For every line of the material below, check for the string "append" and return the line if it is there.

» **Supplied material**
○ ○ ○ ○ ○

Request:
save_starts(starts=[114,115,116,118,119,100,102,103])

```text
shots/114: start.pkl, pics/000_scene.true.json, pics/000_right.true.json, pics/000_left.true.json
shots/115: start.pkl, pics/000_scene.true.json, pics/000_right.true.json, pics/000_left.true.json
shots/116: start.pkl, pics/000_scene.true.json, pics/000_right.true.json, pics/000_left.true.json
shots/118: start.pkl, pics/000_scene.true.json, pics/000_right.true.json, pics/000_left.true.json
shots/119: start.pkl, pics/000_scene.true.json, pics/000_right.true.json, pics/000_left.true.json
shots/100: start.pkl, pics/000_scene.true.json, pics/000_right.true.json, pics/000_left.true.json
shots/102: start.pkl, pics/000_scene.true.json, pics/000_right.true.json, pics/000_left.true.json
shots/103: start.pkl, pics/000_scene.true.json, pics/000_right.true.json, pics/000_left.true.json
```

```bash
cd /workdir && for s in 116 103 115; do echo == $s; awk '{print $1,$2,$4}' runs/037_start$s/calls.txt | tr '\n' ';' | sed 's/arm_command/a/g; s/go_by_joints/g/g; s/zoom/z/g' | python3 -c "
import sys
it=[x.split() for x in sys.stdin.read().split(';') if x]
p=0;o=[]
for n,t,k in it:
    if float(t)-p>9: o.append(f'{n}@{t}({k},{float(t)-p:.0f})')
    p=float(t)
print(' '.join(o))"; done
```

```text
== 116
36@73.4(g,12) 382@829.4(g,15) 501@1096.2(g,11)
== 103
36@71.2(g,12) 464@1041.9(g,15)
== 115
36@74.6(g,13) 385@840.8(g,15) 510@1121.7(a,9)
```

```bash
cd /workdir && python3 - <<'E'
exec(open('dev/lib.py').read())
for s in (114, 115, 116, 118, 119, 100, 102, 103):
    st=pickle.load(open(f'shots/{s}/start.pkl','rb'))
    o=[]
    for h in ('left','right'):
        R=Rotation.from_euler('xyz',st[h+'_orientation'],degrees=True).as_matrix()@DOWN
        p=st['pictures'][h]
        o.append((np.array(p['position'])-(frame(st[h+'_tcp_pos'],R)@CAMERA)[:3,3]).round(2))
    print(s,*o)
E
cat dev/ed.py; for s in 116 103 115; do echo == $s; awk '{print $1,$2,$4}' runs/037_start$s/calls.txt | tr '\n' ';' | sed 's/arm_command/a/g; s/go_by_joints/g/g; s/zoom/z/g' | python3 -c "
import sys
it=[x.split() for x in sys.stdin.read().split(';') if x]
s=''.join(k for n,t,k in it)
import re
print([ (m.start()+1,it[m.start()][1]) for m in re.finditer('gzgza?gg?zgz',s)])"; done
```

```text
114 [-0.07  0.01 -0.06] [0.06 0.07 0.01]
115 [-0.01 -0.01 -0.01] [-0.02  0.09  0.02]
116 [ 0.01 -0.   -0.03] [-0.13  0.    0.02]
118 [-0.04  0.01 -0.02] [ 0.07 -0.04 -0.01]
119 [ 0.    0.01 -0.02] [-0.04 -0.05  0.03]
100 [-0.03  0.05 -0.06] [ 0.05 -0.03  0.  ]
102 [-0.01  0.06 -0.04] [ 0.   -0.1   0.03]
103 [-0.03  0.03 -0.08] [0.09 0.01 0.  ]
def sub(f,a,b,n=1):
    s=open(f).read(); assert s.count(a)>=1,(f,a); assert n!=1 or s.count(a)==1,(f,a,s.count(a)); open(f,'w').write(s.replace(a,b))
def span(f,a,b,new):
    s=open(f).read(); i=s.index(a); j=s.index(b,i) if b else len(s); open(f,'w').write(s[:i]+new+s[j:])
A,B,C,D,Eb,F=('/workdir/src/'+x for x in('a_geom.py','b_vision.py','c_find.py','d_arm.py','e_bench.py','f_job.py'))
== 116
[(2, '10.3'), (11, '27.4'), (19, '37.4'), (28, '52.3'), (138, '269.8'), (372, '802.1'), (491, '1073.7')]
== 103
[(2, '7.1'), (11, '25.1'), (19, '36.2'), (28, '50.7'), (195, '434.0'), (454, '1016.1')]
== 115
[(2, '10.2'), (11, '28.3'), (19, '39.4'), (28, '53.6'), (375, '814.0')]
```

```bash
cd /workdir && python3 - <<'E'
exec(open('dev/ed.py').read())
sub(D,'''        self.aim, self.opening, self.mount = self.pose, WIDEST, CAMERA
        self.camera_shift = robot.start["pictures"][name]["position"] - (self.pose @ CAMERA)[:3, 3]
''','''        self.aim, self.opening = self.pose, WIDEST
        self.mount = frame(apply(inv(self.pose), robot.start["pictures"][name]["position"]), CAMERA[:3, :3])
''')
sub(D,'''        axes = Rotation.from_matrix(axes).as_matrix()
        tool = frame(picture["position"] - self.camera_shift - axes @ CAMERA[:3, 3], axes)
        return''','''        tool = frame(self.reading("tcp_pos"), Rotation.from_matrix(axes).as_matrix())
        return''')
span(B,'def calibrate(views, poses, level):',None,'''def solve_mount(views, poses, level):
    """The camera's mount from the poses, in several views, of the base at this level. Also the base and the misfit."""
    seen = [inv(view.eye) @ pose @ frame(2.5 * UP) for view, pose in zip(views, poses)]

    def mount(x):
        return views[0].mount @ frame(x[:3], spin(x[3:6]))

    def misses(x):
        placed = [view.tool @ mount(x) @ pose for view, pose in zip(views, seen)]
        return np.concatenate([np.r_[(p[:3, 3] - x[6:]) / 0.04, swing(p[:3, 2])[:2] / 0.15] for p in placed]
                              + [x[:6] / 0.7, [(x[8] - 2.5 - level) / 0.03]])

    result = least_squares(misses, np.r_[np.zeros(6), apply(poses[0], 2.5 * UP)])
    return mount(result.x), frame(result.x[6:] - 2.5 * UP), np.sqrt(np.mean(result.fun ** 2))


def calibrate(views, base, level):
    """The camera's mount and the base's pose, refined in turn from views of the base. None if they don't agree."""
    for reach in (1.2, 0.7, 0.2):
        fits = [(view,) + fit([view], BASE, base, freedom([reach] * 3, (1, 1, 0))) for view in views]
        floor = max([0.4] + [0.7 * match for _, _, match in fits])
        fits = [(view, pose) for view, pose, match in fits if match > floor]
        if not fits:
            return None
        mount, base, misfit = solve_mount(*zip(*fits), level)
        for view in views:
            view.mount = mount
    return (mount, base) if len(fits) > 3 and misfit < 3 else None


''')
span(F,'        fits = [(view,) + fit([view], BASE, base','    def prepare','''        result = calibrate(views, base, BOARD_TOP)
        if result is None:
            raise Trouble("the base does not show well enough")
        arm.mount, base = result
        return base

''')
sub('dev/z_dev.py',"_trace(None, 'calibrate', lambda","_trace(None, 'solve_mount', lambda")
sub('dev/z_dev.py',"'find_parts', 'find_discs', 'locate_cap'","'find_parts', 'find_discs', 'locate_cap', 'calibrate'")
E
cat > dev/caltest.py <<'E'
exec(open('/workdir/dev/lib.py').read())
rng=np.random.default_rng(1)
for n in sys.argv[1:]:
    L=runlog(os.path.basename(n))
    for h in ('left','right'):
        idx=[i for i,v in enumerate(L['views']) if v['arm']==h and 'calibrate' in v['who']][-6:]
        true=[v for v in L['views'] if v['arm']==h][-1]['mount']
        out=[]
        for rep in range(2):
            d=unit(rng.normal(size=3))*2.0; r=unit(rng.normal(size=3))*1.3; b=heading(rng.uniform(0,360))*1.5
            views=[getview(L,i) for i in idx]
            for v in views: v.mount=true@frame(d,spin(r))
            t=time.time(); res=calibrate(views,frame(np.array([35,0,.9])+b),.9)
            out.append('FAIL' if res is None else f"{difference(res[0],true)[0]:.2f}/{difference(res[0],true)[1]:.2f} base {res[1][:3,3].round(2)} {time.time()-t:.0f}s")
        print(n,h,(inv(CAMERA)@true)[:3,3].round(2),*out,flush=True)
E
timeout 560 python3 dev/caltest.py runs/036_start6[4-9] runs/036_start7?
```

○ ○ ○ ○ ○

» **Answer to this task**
    if float(t)-p>9: o.append(f'{n}@{t}({k},{float(t)-p:.0f})')
        o.append((np.array(p['position'])-(frame(st[h+'_tcp_pos'],R)@CAMERA)[:3,3]).round(2))
            out.append('FAIL' if res is None else f"{difference(res[0],true)[0]:.2f}/{difference(res[0],true)[1]:.2f} base {res[1][:3,3].round(2)} {time.time()-t:.0f}s")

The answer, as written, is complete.